As we await the hurricane of misrepresentations and bad-faith attacks
that seem almost guaranteed to pour out, we need to understand, in very
clear terms, why our colleague from New York is a uniquely non-credible
messenger when it comes to the Senate's role in judicial confirmations.
It was Senate Democrats who began our modern challenges with their
treatment of Robert Bork in 1987, but the acrimony really got going in
the early 2000s when a group of Senate Democrats took the almost-never-
used tactic of filibustering nominations and turned it into a constant
routine for the first time ever.
So who was the main driving force behind these tactics? Let's consult
some New York newspapers from the year 2003:
Schumer decided [to] put ideology on the front burner in
the confirmation process. . . . ``I am the leader (of the
filibuster movement), and you know, I'm proud of it,'' said
the senator from Brooklyn.
Mr.
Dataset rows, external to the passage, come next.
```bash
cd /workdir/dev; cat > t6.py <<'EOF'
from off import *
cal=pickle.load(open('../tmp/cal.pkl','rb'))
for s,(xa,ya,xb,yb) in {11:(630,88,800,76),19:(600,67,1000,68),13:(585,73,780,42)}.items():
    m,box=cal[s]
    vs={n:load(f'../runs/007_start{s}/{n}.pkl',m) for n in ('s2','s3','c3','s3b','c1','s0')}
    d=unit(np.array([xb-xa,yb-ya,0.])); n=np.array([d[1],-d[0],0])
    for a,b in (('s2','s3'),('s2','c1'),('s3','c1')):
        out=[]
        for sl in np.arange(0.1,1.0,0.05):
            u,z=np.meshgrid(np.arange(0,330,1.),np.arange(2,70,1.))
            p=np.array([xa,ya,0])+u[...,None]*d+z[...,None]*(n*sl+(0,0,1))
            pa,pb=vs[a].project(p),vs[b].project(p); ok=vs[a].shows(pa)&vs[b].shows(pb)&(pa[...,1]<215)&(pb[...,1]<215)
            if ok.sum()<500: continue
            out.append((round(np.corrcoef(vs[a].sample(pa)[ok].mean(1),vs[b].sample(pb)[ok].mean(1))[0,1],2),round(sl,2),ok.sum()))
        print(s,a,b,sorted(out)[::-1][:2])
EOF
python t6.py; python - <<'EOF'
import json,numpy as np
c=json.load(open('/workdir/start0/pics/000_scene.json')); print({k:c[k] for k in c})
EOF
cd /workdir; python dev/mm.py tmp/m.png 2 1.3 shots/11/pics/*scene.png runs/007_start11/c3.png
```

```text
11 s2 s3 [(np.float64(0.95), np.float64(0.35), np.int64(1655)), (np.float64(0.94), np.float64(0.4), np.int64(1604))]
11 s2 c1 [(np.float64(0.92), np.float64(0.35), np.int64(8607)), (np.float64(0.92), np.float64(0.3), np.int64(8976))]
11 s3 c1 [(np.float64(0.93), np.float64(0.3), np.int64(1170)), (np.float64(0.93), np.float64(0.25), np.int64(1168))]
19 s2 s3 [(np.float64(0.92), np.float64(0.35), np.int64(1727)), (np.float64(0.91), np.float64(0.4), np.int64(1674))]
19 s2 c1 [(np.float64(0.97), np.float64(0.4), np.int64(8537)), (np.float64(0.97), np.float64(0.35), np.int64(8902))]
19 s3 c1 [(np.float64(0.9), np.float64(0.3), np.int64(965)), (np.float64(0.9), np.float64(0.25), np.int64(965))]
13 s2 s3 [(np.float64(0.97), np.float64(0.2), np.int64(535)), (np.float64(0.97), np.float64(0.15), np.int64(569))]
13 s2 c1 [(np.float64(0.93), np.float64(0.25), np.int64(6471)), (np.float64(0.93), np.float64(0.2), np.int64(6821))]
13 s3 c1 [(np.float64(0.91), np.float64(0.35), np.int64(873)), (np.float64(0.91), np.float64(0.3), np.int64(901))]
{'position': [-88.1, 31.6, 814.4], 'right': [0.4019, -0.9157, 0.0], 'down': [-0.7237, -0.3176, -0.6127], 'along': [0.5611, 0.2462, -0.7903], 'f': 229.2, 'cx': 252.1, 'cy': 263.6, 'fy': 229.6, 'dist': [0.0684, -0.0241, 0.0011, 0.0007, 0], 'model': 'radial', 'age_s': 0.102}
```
Schumer urged Democratic colleagues . . . to use a
tactic that some were initially reluctant to pursue, and that
has since roiled the Senate.
Throughout President Bush 43's two terms, our colleague built an
entire personal brand out of filibustering judicial nominees. Talented,
hard-working people's careers were destroyed, like the brilliant lawyer
Miguel Estrada, a close friend of now-Justice Elena Kagan, who says he
is ``extraordinary'' and ``thoughtful'' and would have made ``an
excellent addition to any Federal court.'' People like that, literally,
were destroyed by Democratic tactics.
This version of the now-Democratic leader said filibustering judges
was an essential part--an essential part--of the Senate. He said that
if Republicans ever used the nuclear option to ``change the rules in
midstream'' because ``they can't get their way on every judge . . .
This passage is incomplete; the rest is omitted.